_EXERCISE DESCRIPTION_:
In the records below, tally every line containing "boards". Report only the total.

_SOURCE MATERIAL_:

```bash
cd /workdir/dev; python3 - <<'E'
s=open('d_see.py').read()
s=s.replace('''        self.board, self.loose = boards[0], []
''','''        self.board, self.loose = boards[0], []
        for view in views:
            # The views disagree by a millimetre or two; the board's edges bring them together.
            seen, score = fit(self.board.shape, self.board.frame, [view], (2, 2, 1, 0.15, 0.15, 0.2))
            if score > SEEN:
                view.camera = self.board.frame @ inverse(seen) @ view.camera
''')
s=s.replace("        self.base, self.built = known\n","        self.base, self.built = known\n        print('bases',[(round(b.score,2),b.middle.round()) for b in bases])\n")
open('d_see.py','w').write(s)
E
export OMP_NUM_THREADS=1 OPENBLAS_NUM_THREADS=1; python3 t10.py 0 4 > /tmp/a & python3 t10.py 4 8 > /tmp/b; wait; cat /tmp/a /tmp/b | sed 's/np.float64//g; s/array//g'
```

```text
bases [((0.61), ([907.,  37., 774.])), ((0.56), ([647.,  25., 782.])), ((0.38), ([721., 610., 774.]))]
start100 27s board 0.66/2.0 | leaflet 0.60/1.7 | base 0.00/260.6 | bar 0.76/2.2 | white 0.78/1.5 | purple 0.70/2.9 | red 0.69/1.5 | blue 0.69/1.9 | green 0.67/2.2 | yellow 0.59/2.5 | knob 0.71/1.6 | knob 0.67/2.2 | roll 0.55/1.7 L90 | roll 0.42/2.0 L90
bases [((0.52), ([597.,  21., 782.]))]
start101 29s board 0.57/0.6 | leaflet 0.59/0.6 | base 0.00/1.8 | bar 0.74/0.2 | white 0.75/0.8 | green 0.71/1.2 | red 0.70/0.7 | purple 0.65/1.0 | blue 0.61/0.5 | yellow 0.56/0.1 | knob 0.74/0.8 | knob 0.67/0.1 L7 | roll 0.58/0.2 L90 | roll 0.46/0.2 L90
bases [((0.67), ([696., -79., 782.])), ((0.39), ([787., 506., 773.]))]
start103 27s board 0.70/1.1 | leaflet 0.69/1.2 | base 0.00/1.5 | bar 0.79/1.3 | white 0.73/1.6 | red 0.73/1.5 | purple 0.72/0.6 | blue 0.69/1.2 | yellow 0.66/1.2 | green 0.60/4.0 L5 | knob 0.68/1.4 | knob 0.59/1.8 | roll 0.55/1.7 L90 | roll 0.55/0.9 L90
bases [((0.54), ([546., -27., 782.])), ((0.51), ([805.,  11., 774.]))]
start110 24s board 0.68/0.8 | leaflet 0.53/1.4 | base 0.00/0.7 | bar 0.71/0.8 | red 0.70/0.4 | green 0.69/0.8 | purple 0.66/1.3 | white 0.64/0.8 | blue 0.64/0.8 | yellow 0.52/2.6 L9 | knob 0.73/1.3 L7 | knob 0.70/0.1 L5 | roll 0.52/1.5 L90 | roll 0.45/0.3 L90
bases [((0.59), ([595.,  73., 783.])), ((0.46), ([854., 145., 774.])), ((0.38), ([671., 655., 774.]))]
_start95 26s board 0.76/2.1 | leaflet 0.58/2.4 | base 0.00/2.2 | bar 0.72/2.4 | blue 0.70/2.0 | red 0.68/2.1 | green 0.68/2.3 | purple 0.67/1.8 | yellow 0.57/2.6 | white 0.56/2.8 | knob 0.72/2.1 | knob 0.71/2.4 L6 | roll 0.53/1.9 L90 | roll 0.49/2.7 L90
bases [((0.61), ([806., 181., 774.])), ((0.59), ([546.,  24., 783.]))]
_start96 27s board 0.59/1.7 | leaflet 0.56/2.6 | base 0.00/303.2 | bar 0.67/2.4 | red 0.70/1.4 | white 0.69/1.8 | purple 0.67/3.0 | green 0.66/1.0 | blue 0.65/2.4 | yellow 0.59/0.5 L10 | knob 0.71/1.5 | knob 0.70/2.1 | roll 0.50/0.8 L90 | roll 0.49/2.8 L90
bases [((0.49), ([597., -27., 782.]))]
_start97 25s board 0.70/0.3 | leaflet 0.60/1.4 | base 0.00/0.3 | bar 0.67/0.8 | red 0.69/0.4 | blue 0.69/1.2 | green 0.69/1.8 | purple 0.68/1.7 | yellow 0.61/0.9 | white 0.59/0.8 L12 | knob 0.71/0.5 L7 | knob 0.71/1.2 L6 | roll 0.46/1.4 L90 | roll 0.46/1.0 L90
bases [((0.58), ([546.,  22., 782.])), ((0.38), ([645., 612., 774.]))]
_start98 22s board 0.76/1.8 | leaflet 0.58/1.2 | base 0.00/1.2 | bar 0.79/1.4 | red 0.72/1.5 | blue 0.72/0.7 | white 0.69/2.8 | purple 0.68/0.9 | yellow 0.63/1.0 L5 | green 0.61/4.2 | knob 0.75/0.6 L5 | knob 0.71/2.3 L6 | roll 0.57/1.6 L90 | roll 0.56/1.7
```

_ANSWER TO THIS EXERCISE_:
2